Potremo vivere delle celebrazioni di incontro con la misericordia, quale l’accostarsi al sacramento della confessione. Quindi, esprimere la nostra riconoscenza anche attraverso dei gesti di carità, a cominciare dalle offerte che saranno raccolte in Cattedrale in occasione dei pellegrinaggi, destinate a sostenere i detenuti del carcere di Santa Bona e le loro famiglie, e il progetto «Affitti sociali» della Caritas, a favore di chi vive un’emergenza abitativa. “E’ la misericordia ricevuta che si traduce in opere di misericordia nella nostra vita quotidiana, donata ad altri fratelli che sono maggiormente bisognosi: la carità che come discepoli del Signore siamo chiamati a vivere in comunione con lui.
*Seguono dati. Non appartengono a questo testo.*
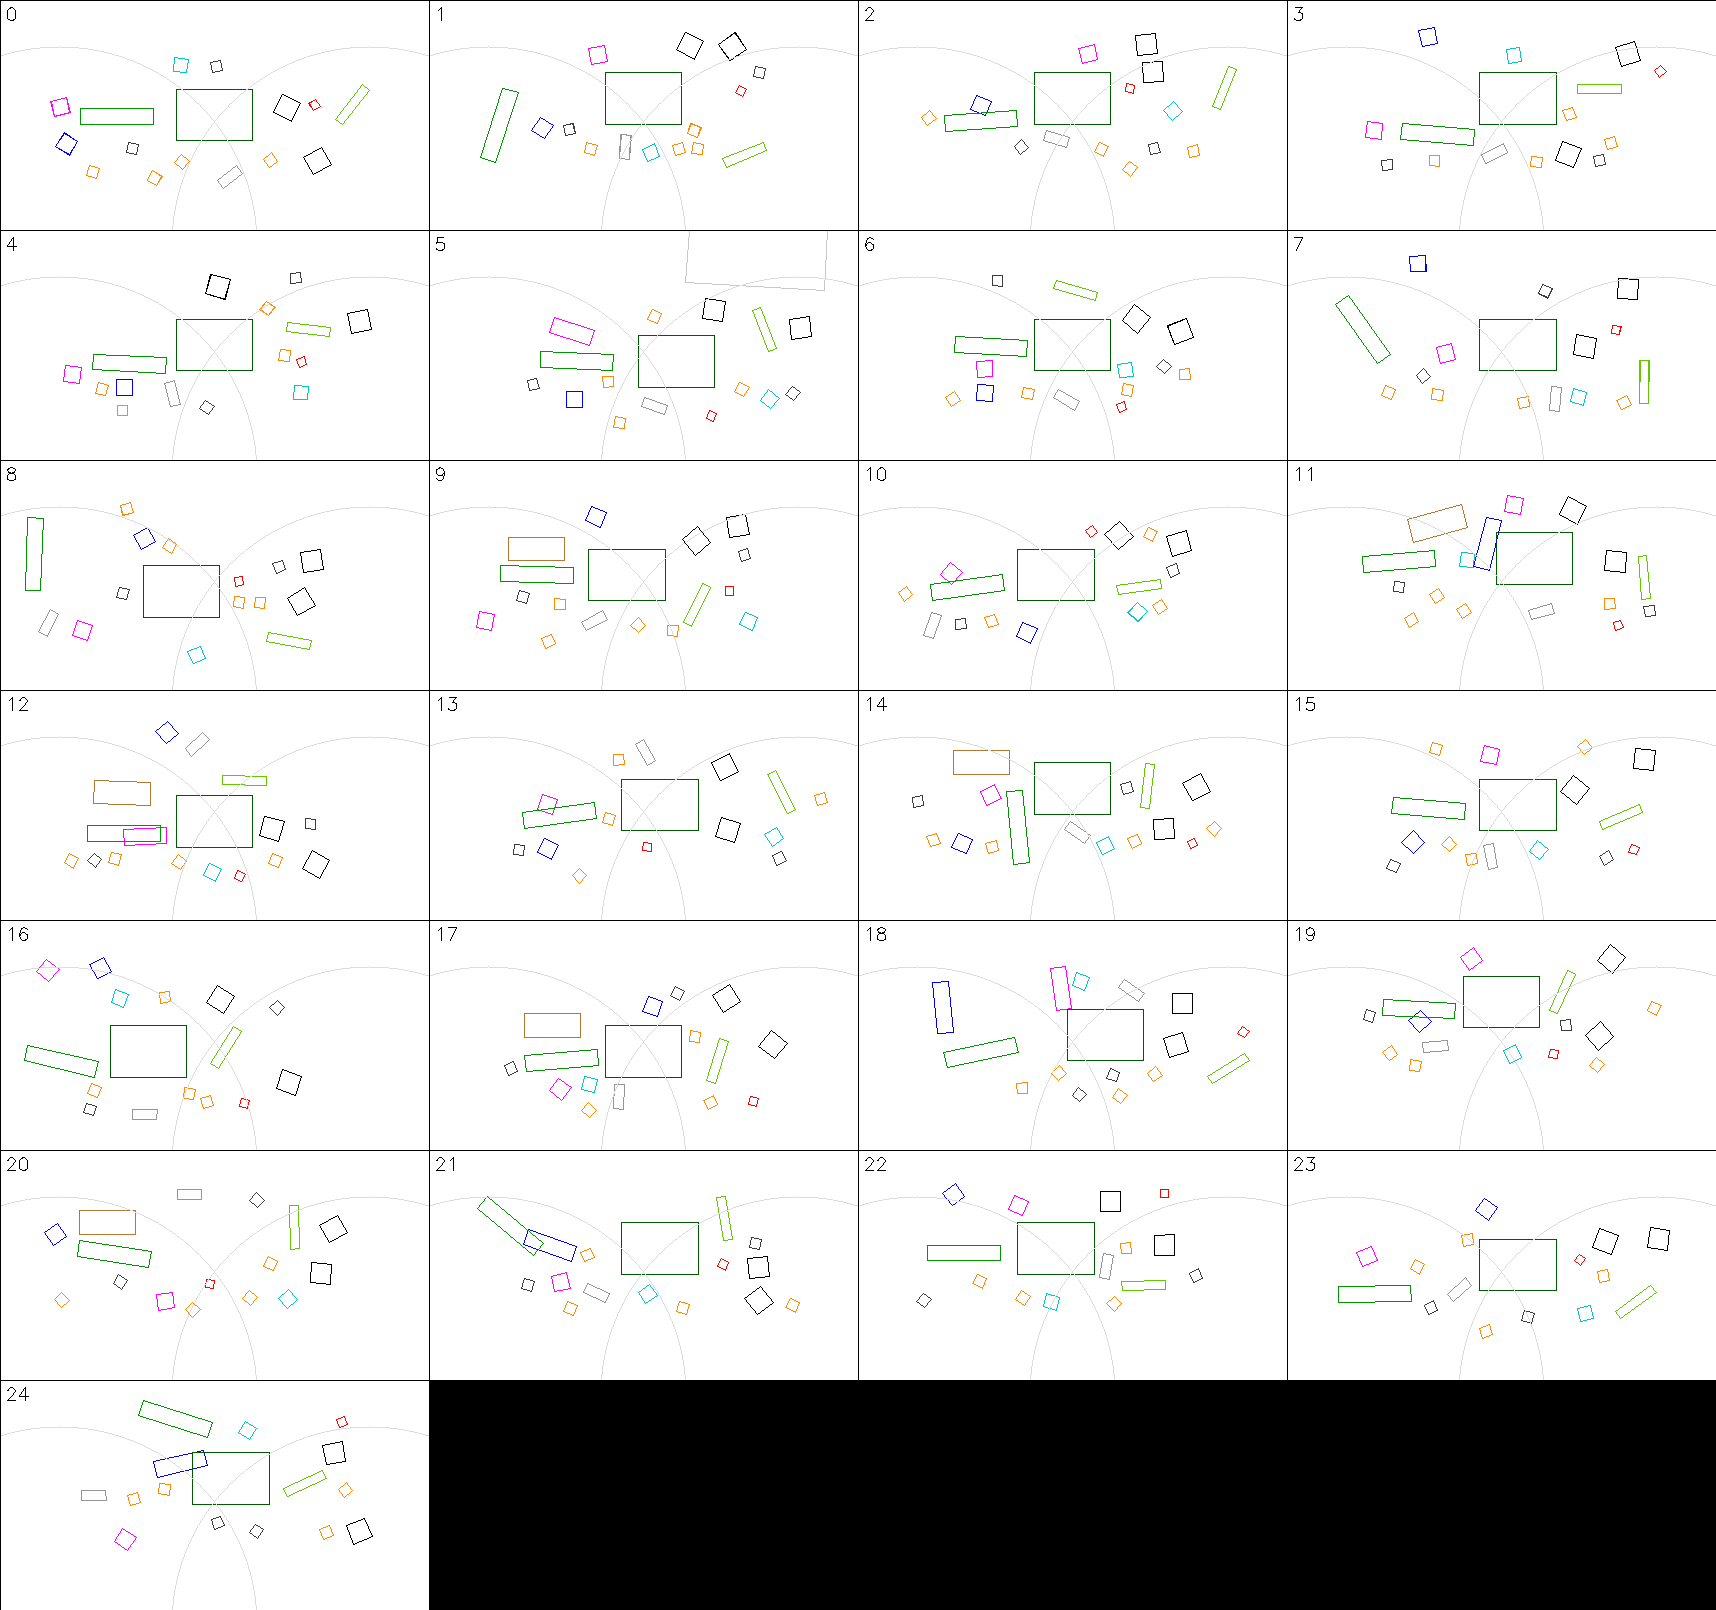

La misericordia è il grande linguaggio che tutti comprendono pur non parlando lingue simili” sottolinea mons. Salviato.
Per i segni propri dell’Anno santo, dalla porta al pellegrinaggio, alla riconciliazione sono previsti schemi e sussidi di preghiera. Le parrocchie dei centri più grossi sono invitate a tenere aperte le chiese di sera nei fine settimana, con sacerdoti a disposizione per le confessioni. Sarà vissuta poi in modo speciale la veglia “24 ore per il Signore” nella notte tra il 4 e il 5 marzo, e il pellegrinaggio diocesano in Terra santa (che dal 2016 diventerà annuale) sarà guidato dal Vangelo di Luca, il Vangelo della misericordia.
“L’appuntamento è, per tutti - conclude mons. Salviato -, domenica 13 dicembre, apertura diocesana dell’Anno santo, con una sorpresa speciale (vedi immagine in alto, ndr) per quanto riguarda l’abbellimento della cattedrale: sarà qualcosa per lasciarci stupire e guidare in questo Anno di grazia”.